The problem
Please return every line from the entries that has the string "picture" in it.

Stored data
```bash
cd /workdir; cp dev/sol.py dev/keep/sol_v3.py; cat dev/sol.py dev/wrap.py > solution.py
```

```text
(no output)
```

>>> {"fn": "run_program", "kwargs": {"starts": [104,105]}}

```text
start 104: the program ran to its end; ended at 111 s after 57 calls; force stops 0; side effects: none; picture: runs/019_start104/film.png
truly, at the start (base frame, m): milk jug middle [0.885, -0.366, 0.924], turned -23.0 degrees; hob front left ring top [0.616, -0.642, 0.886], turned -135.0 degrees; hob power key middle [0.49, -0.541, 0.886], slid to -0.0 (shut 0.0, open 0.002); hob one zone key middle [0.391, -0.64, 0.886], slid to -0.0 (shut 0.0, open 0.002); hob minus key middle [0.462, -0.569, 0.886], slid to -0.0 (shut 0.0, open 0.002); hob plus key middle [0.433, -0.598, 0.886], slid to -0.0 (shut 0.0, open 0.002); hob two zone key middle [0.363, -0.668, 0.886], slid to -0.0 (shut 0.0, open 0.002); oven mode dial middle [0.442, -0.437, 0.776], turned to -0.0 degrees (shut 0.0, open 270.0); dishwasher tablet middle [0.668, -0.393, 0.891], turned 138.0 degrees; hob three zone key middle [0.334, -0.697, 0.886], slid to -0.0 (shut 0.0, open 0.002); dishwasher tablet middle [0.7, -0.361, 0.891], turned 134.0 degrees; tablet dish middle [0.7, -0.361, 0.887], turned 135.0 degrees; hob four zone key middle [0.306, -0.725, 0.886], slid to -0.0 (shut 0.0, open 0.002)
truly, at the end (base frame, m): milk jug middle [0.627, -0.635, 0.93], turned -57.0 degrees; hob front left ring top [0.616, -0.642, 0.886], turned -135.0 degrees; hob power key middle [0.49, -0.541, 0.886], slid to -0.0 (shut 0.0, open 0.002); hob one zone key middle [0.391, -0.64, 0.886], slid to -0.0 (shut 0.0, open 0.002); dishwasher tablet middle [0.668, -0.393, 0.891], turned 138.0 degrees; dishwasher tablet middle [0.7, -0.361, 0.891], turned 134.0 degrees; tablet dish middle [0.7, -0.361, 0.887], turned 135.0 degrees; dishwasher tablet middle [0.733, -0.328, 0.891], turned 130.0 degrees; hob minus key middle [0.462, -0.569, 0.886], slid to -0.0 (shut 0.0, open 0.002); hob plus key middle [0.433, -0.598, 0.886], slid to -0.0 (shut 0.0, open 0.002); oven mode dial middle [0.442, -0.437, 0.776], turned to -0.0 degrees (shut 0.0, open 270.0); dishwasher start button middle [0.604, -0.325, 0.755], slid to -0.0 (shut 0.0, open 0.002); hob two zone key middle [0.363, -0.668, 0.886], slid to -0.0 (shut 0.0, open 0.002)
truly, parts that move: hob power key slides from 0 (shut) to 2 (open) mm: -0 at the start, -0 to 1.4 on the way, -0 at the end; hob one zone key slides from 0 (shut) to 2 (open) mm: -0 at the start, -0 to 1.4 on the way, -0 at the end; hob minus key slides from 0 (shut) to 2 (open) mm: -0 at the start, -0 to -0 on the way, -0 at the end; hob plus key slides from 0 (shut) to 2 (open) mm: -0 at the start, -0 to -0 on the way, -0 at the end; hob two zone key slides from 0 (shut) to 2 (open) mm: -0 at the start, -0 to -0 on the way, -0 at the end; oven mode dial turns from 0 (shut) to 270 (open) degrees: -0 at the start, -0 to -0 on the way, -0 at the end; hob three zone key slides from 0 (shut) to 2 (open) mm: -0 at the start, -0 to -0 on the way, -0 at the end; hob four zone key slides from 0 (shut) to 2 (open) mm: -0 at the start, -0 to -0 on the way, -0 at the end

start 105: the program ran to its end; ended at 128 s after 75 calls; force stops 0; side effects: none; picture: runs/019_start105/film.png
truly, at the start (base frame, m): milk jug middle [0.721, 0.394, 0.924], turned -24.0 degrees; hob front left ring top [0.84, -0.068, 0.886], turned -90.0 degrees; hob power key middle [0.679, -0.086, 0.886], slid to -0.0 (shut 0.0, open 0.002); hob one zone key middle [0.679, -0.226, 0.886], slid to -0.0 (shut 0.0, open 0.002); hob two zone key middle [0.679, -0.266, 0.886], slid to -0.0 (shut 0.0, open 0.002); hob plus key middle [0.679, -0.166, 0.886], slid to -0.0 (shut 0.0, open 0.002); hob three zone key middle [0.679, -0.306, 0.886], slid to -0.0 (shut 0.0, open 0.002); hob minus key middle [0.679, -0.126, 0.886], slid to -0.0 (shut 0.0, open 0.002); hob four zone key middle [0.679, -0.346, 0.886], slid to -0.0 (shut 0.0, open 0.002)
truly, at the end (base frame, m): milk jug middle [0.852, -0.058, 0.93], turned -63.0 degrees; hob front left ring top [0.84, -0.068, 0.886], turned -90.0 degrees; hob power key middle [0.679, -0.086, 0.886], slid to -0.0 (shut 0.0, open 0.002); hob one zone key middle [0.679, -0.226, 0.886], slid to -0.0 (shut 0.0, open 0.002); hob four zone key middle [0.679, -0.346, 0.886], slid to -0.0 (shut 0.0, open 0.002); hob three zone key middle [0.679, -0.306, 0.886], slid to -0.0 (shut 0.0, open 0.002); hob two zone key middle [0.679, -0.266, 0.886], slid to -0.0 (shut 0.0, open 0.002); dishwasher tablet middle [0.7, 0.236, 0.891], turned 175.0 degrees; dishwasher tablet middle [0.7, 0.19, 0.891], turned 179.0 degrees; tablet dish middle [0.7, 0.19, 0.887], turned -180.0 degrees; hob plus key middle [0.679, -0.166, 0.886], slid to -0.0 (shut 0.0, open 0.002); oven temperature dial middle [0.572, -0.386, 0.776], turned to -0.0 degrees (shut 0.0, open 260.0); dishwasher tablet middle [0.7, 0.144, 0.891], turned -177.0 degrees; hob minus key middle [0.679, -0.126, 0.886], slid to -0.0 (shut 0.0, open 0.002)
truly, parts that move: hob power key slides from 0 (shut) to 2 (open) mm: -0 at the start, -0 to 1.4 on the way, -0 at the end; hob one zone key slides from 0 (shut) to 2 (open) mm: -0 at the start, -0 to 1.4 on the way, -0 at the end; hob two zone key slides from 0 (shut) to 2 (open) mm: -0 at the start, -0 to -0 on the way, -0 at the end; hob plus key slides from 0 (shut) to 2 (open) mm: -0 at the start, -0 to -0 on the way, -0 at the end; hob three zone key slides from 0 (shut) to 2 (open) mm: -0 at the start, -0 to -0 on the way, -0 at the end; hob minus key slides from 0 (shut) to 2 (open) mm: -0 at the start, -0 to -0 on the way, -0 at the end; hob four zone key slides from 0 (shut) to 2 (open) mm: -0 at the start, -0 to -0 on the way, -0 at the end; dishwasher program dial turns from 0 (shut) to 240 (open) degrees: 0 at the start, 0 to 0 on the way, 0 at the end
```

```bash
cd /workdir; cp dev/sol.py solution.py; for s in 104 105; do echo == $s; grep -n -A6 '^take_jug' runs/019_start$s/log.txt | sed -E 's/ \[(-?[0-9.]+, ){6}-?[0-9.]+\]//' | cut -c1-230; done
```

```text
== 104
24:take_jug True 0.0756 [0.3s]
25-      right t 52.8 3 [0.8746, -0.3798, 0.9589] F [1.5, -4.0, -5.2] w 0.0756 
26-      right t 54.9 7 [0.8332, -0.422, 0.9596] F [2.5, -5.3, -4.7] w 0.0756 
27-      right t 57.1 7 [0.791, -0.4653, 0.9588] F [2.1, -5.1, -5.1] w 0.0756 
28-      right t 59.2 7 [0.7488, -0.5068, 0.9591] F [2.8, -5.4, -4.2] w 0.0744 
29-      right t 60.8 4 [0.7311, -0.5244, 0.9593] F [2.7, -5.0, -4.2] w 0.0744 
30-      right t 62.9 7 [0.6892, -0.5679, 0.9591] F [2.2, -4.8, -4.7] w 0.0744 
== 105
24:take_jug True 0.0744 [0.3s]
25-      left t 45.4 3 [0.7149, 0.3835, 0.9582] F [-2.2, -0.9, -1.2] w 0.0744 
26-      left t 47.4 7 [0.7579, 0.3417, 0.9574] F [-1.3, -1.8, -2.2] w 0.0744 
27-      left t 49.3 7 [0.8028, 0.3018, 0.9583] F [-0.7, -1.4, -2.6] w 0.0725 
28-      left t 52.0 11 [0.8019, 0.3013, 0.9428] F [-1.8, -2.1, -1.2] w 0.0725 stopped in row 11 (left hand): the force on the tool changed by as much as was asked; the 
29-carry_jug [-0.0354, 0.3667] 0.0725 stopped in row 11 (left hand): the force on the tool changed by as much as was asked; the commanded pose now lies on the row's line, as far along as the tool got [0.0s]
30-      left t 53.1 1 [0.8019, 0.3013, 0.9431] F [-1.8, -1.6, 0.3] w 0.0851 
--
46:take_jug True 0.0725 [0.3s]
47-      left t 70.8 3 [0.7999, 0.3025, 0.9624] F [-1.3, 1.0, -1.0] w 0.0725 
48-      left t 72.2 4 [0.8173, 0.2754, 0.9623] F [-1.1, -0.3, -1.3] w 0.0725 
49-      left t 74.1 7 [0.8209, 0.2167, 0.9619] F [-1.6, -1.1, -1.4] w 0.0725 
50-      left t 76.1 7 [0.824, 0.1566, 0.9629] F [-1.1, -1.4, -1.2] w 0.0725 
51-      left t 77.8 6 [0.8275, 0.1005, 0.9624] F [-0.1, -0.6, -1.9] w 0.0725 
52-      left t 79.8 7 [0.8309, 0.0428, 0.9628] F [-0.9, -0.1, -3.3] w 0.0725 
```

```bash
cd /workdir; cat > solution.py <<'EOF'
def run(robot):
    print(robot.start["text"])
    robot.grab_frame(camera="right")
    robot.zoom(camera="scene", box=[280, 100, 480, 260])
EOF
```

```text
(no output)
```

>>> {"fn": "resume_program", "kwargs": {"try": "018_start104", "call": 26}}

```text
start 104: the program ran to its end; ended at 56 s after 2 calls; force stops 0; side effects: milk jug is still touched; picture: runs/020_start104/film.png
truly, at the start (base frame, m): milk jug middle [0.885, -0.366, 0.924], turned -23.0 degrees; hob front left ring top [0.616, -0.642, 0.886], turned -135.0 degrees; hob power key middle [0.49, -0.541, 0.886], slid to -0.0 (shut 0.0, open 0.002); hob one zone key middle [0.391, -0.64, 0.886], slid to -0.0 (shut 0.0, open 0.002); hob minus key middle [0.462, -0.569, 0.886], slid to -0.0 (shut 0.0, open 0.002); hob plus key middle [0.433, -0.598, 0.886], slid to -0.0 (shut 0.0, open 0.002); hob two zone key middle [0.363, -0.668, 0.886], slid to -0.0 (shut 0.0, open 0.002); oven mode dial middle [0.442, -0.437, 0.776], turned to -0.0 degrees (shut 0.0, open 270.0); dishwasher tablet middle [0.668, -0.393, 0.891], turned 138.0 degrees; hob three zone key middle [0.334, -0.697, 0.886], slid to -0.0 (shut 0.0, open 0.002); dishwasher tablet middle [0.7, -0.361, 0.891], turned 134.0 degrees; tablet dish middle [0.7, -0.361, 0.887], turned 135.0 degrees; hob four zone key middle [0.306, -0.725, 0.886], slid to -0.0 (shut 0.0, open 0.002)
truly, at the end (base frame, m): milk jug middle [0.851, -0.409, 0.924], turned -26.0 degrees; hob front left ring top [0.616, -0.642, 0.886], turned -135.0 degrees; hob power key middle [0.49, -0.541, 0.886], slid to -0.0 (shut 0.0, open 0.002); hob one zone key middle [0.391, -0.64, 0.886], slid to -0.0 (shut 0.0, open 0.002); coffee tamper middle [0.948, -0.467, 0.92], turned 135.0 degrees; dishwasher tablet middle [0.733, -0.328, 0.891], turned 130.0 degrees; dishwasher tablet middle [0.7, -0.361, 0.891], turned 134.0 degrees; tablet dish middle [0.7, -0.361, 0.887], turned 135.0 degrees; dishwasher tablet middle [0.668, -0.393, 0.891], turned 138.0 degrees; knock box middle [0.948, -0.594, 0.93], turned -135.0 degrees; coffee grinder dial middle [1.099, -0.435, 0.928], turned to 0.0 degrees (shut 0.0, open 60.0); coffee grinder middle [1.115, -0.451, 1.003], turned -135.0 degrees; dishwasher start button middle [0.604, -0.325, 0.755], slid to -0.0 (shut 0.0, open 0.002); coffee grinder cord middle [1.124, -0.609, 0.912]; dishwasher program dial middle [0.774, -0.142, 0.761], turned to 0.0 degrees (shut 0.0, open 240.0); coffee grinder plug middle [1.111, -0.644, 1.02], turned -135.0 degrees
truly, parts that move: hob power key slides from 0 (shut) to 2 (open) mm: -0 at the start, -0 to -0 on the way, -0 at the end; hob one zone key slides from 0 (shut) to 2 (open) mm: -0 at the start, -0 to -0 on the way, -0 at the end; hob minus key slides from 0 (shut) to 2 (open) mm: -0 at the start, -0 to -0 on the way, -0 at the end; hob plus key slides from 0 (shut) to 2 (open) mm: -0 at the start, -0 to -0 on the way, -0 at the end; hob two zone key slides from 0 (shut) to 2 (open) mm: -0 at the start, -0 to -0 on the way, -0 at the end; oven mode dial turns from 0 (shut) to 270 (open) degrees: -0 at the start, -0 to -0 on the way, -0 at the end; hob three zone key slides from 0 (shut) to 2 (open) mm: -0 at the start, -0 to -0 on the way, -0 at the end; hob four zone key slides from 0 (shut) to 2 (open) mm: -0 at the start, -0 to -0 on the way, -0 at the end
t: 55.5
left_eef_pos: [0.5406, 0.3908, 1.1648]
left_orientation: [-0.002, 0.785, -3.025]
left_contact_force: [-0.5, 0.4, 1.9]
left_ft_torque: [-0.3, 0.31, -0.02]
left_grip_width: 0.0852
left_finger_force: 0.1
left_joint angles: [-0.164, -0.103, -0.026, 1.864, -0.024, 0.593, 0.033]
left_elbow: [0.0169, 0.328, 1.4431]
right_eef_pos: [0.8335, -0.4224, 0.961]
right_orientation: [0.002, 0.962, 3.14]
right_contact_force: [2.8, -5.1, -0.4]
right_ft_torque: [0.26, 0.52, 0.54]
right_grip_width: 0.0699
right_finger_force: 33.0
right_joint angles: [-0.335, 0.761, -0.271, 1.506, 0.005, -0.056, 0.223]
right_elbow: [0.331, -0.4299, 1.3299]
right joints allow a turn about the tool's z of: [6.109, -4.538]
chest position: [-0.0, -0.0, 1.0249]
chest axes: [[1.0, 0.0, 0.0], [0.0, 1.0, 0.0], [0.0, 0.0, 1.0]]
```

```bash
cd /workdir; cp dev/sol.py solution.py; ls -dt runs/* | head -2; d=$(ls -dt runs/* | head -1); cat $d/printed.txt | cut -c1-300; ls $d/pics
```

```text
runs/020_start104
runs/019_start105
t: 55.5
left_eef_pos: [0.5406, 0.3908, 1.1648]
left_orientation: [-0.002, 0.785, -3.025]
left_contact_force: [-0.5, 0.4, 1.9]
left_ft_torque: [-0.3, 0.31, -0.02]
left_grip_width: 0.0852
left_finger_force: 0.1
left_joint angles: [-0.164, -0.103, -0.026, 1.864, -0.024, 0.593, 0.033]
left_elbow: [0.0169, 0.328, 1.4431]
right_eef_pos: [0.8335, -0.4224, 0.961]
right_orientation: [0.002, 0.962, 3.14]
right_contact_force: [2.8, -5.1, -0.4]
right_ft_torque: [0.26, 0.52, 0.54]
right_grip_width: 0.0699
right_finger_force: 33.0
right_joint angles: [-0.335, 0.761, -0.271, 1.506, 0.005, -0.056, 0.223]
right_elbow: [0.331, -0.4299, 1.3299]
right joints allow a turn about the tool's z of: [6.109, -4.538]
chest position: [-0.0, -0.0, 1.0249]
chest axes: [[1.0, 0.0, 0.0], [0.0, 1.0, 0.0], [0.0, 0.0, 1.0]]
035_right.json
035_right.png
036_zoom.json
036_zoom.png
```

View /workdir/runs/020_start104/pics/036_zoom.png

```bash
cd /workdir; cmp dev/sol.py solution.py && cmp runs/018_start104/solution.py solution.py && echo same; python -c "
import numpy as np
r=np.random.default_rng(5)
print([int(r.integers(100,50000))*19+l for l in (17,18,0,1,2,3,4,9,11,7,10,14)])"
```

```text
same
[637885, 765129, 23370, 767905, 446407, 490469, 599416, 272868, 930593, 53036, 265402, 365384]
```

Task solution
start 104: the program ran to its end; ended at 111 s after 57 calls; force stops 0; side effects: none; picture: runs/019_start104/film.png
start 105: the program ran to its end; ended at 128 s after 75 calls; force stops 0; side effects: none; picture: runs/019_start105/film.png
start 104: the program ran to its end; ended at 56 s after 2 calls; force stops 0; side effects: milk jug is still touched; picture: runs/020_start104/film.png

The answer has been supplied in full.